Rihem Farkh1,2, Haykel Marouani1,*, Khaled Al Jaloud1, Saad Alhuwaimel3, Mohammad Tabrez Quasim4, Yasser Fouad1

1 College of Engineering, Muzahimiyah Branch, King Saud University, Riyadh, 11451, Saudi Arabia
2 Laboratory for Analysis, Conception and Control of Systems, Department of Electrical Engineering, National Engineering School of Tunis, Tunis El Manar University, 1002, Tunisia
3 King Abdulaziz City for Science and Technology, Riyadh, 12354, Saudi Arabia
4 College of Computing and Information Technology, University of Bisha, Bisha, 67714, Saudi Arabia

* Corresponding Author: Haykel Marouani. Email: email

(This article belongs to this Special Issue: Artificial Intelligence and Healthcare Analytics for COVID-19)

Computers, Materials & Continua 2021, 68(2), 2189-2203. https://doi.org/10.32604/cmc.2021.015906

Abstract

The COVID-19 pandemic has shown that there is a lack of healthcare facilities to cope with a pandemic.
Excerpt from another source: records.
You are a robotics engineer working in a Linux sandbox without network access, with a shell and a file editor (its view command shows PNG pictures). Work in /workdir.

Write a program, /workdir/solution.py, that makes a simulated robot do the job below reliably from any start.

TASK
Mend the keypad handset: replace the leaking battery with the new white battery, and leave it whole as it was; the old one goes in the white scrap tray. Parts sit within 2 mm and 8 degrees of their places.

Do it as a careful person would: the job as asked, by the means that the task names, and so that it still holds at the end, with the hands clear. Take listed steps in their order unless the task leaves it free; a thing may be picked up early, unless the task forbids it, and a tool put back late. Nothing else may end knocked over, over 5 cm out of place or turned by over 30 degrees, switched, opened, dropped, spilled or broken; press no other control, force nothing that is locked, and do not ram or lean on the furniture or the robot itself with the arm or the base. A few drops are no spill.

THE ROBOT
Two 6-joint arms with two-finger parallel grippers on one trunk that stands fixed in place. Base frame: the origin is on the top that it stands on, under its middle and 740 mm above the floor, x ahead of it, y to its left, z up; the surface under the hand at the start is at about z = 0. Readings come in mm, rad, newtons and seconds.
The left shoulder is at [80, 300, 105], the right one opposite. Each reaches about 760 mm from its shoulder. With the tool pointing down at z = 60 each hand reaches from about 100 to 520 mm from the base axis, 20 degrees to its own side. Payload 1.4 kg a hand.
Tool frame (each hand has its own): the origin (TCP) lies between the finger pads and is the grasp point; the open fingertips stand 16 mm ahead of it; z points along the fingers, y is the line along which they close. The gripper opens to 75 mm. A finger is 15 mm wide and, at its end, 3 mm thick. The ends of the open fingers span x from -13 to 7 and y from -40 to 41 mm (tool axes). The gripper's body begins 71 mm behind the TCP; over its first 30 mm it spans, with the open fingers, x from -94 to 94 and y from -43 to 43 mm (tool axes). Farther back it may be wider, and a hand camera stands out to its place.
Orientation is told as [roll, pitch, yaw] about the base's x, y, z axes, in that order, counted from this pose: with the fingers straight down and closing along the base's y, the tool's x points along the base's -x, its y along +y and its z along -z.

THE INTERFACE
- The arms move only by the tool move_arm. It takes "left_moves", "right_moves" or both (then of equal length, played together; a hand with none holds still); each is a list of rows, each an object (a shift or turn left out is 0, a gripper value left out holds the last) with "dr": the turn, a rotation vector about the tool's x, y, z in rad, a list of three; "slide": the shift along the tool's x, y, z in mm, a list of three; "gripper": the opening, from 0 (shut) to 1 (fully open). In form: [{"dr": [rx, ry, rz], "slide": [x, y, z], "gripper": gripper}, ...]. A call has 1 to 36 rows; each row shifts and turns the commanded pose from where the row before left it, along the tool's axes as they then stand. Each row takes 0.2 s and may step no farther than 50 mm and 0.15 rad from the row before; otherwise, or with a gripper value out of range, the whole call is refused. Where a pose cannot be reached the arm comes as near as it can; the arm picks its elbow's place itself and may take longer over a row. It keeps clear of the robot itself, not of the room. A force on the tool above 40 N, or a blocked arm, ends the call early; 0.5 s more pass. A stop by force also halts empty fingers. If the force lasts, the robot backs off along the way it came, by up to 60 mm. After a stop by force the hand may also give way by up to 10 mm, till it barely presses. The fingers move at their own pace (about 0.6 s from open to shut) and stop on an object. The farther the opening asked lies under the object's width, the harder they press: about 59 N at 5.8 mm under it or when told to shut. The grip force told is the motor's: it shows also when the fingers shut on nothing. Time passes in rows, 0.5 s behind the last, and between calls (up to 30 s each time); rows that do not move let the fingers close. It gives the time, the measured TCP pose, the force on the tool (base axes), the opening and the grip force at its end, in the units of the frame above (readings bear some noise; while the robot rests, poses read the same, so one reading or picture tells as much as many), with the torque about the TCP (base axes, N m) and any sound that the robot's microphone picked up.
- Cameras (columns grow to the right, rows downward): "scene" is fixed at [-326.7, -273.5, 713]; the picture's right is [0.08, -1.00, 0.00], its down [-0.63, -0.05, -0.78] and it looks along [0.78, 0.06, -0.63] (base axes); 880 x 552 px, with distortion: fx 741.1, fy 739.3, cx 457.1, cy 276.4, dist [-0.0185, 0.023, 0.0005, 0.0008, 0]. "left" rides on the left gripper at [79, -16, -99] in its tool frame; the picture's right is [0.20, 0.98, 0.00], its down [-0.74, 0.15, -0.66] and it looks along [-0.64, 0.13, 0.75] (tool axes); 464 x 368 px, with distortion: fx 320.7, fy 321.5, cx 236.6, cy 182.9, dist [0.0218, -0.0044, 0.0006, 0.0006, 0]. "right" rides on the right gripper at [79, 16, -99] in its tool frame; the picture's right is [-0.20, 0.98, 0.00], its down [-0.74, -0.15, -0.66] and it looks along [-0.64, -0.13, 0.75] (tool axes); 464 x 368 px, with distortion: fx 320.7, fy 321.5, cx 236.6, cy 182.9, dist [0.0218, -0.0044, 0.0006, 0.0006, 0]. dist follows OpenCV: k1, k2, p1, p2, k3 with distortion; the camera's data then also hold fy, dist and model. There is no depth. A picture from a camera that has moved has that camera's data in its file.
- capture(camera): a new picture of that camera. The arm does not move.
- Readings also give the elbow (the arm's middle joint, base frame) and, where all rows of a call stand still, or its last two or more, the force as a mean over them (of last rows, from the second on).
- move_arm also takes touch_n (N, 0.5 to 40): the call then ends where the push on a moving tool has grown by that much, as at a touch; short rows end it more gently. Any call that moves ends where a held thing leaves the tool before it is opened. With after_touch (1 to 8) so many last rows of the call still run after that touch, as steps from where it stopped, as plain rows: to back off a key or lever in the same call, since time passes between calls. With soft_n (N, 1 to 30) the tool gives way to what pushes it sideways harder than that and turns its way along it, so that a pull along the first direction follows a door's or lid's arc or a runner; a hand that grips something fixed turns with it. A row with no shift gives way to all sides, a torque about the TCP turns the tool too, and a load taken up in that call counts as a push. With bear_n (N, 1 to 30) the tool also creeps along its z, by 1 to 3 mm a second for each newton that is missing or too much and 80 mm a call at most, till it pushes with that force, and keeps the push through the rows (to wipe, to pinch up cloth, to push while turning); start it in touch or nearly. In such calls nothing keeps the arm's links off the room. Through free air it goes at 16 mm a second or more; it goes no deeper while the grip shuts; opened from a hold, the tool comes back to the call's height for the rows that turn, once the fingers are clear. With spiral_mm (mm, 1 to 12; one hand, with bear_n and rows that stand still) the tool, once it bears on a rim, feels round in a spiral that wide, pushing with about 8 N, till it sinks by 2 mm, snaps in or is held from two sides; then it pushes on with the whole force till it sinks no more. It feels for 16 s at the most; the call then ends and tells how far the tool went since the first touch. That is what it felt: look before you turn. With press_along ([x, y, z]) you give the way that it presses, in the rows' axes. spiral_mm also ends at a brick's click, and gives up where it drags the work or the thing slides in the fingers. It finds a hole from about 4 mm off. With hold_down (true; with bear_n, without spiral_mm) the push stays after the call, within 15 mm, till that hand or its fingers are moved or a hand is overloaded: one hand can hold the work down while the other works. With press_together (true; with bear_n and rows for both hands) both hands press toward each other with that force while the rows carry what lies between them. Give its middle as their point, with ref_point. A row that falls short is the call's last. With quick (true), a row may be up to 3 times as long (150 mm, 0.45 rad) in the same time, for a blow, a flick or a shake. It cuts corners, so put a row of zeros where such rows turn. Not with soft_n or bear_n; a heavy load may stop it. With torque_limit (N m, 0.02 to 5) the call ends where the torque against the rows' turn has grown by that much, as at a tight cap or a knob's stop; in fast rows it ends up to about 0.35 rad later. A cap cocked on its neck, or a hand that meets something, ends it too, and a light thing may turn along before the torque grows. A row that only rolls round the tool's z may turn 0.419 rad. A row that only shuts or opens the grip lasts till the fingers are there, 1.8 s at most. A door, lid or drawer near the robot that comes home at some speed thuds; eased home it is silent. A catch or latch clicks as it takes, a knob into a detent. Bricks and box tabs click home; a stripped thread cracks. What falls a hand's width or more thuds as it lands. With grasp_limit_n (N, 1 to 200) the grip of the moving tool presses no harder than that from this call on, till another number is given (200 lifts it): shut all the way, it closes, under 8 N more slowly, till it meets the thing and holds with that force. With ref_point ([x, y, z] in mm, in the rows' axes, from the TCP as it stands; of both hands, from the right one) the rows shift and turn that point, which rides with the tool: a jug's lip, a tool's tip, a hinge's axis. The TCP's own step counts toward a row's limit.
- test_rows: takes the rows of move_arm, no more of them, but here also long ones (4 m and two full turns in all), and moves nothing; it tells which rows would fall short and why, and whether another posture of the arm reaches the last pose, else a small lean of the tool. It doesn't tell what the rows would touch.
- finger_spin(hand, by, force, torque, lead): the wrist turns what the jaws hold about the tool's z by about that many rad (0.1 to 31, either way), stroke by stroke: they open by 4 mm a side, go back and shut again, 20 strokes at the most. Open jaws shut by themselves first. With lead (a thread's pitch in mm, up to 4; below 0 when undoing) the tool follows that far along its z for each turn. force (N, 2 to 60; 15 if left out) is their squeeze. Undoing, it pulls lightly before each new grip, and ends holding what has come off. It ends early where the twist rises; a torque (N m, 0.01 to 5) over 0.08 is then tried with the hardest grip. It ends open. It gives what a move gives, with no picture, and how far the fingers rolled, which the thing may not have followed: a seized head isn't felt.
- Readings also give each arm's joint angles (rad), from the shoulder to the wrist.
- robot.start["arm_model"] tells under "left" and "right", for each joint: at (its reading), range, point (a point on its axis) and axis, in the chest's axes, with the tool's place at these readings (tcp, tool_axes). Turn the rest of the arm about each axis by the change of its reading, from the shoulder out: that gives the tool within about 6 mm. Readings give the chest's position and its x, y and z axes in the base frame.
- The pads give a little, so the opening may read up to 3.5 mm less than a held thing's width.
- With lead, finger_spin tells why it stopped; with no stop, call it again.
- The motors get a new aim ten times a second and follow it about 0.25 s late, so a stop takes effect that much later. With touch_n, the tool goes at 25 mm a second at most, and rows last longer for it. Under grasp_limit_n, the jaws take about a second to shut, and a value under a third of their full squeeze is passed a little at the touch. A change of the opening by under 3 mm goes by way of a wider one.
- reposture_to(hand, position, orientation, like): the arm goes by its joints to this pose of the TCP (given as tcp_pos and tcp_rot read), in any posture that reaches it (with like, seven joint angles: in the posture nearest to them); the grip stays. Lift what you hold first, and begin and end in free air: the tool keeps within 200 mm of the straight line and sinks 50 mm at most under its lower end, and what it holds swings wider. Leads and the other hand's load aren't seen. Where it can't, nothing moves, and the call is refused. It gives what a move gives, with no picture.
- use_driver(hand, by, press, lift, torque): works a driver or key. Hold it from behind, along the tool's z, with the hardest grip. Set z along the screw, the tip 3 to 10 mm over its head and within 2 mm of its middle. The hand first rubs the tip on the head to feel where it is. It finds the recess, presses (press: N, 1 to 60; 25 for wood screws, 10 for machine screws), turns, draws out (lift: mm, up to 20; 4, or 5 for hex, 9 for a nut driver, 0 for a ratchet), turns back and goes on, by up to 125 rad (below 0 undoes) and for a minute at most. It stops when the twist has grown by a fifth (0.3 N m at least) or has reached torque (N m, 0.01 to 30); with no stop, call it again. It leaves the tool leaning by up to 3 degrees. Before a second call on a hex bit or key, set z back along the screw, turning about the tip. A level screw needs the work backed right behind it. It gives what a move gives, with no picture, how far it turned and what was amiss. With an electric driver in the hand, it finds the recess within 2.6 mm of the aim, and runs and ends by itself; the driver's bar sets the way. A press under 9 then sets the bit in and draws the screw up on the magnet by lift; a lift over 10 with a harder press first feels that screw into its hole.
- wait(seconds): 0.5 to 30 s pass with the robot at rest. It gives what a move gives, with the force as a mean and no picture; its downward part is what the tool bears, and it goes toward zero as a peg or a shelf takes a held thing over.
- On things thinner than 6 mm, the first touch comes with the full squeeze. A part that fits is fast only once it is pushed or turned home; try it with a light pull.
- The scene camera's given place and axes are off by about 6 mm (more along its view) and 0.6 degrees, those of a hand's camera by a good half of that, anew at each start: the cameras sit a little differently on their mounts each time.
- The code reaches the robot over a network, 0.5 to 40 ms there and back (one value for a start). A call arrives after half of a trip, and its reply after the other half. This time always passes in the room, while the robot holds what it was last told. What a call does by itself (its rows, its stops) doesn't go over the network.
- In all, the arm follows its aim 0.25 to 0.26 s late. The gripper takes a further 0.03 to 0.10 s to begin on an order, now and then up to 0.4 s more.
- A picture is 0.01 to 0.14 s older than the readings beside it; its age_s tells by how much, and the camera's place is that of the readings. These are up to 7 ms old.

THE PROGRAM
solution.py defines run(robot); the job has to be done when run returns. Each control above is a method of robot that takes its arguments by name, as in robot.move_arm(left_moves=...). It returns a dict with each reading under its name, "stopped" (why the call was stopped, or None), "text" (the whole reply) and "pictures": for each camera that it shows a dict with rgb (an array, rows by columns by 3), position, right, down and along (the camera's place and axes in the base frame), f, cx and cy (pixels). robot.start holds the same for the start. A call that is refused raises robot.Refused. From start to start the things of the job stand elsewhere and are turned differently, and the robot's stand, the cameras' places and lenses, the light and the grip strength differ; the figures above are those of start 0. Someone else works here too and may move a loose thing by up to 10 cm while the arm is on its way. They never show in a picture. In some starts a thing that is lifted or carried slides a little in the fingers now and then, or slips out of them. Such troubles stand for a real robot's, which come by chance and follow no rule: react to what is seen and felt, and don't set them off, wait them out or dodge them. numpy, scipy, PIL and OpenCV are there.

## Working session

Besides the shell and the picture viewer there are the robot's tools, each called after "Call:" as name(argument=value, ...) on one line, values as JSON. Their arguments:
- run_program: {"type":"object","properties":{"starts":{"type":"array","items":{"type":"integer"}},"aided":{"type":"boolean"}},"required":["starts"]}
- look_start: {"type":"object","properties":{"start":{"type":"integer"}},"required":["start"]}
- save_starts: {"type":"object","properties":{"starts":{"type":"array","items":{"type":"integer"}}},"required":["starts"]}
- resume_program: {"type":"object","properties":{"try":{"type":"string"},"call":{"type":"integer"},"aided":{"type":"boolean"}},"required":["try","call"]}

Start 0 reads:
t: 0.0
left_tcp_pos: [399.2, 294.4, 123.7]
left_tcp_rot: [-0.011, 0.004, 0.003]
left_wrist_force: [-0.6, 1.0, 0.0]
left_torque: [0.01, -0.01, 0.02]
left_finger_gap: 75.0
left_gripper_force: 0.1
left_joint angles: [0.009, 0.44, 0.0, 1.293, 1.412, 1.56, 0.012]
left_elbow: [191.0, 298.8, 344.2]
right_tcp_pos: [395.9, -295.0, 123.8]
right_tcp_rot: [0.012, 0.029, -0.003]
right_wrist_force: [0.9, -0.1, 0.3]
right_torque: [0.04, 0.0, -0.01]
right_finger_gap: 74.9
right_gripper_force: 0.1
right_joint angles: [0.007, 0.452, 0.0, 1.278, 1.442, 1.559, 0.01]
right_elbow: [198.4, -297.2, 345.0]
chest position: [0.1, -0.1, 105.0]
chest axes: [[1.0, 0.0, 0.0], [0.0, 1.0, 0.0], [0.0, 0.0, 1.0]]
This has also underscored the immediate need to rapidly develop hospitals capable of dealing with infectious patients and to rapidly change in supply lines to manufacture the prescription goods (including medicines) that is needed to prevent infection and treatment for infected patients. The COVID-19 has shown the utility of intelligent autonomous robots that assist human efforts to combat a pandemic. The artificial intelligence based on neural networks and deep learning can help to fight COVID-19 in many ways, particularly in the control of autonomous medic robots. Health officials aim to curb the spread of COVID-19 among medical, nursing staff and patients by using intelligent robots. We propose an advanced controller for a service robot to be used in hospitals. This type of robot is deployed to deliver food and dispense medications to individual patients. An autonomous line-follower robot that can sense and follow a line drawn on the floor and drive through the rooms of patients with control of its direction. These criteria were met by using two controllers simultaneously: a deep neural network controller to predict the trajectory of movement and a proportional-integral-derivative (PID) controller for automatic steering and speed control.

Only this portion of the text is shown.